Dal canto suo, Israele ha parlato di “piena e completa coordinazione” con Washington, ma questa affermazione non ha trovato finora conferma ufficiale da parte della Casa Bianca. L’unico punto esplicito contenuto nella dichiarazione di Rubio è un avvertimento diretto all’Iran: “Sia chiaro: l’Iran non deve colpire interessi o personale degli Stati Uniti”.
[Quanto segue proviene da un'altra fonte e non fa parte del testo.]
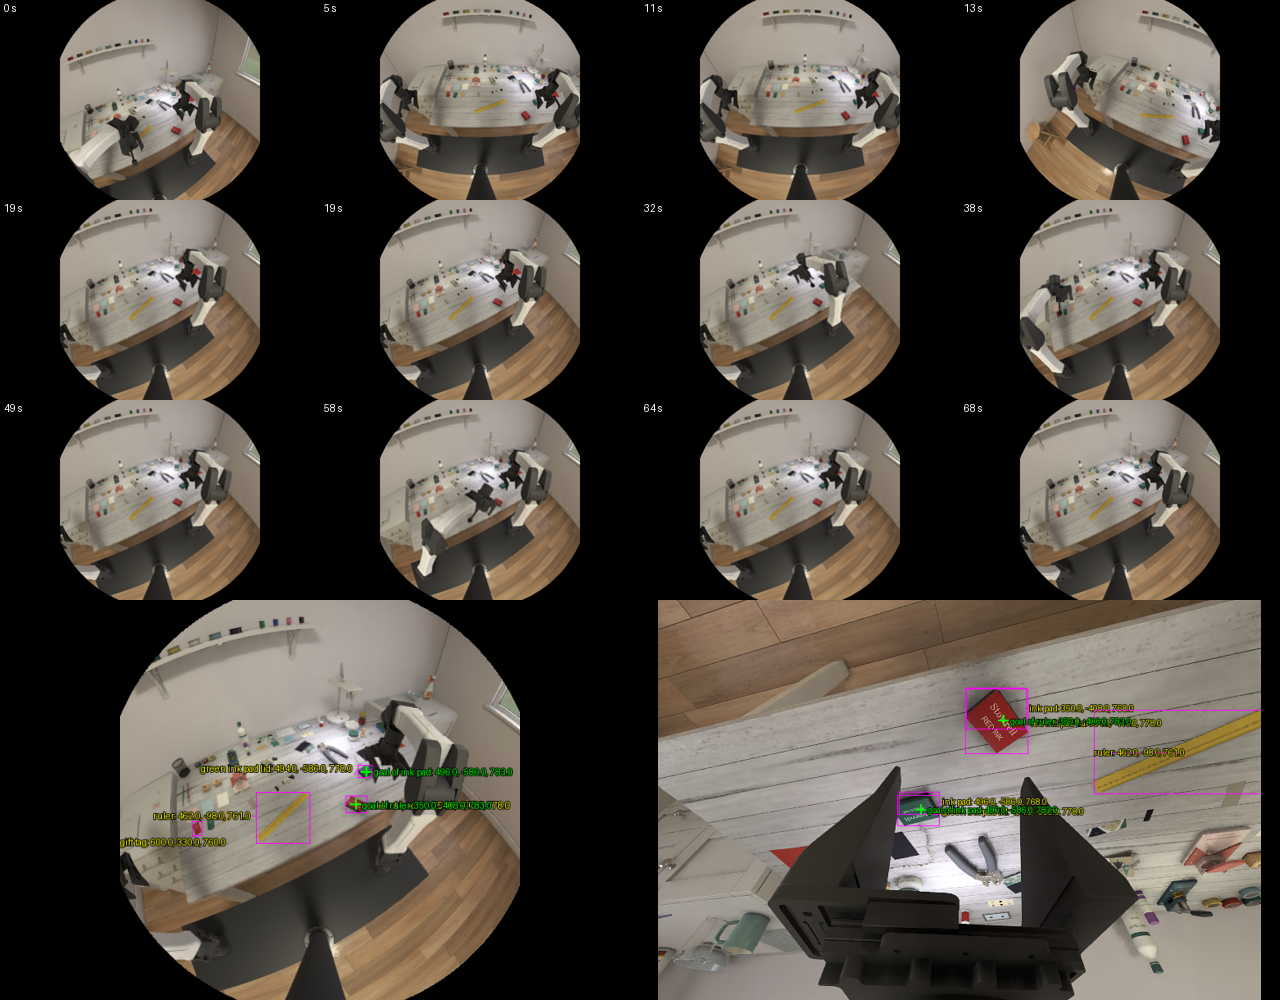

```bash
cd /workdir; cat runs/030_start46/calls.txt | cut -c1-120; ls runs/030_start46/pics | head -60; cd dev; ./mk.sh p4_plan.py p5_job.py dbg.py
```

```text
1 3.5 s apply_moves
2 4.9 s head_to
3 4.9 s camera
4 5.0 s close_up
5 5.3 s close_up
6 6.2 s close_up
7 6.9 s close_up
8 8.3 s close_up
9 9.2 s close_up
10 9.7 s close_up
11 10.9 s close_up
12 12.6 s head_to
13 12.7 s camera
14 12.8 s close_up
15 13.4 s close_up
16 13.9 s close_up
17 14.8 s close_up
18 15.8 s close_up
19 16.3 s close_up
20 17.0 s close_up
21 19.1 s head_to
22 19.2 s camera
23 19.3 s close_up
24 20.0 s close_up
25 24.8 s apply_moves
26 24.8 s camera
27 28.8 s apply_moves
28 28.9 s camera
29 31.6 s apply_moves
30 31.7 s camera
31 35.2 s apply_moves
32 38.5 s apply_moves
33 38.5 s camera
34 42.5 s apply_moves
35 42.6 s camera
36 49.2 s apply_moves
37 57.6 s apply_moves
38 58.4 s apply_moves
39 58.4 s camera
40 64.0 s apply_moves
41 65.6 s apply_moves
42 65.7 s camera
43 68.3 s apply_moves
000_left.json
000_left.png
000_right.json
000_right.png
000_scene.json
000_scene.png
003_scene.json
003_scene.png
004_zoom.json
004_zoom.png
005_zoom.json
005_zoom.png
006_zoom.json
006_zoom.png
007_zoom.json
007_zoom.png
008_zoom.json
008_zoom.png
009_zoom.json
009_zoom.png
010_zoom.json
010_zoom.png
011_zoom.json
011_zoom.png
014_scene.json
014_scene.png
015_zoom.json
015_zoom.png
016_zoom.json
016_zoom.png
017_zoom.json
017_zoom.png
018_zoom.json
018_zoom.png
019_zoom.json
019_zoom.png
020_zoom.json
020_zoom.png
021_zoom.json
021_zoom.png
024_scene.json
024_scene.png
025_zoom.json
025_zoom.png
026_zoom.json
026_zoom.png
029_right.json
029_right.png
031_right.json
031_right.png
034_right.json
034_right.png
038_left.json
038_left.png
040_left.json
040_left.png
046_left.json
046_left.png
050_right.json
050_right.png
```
Questa affermazione potrebbe contribuire indirettamente alla difesa di Israele, perché un eventuale contrattacco iraniano contro obiettivi israeliani potrebbe spingere gli Stati Uniti a intervenire. Episodi analoghi si sono già verificati nel 2024, con Washington costretta a reagire dopo attacchi indiretti contro le proprie forze. Questa volta, però, tutto sembra essersi svolto in modo più rapido e meno coordinato rispetto al passato. Non si è avuta la stessa preparazione condivisa con gli alleati che aveva preceduto le crisi regionali dello scorso anno. L’azione militare israeliana è stata decisa e attuata in tempi molto ristretti, aumentando il rischio di un’escalation incontrollata.
Le prossime ore saranno quindi decisive per comprendere se gli Stati Uniti manterranno la posizione di distacco o se saranno costretti a rivederla. Intanto, l’operazione israeliana ha già prodotto effetti significativi: sono stati colpiti siti legati al programma nucleare iraniano e alcuni comandanti militari di alto livello, tra cui Hossein Salami, capo delle Guardie Rivoluzionarie, ucciso nei raid.
In un videomessaggio, Netanyahu ha rivendicato l’operazione, battezzata Operazione Leone Ruggente, affermando che Israele ha agito per colpire le infrastrutture nucleari e militari iraniane. Le immagini provenienti da Teheran mostrano esplosioni e incendi nella notte, mentre sui mercati globali si registra già un’impennata dei prezzi del petrolio.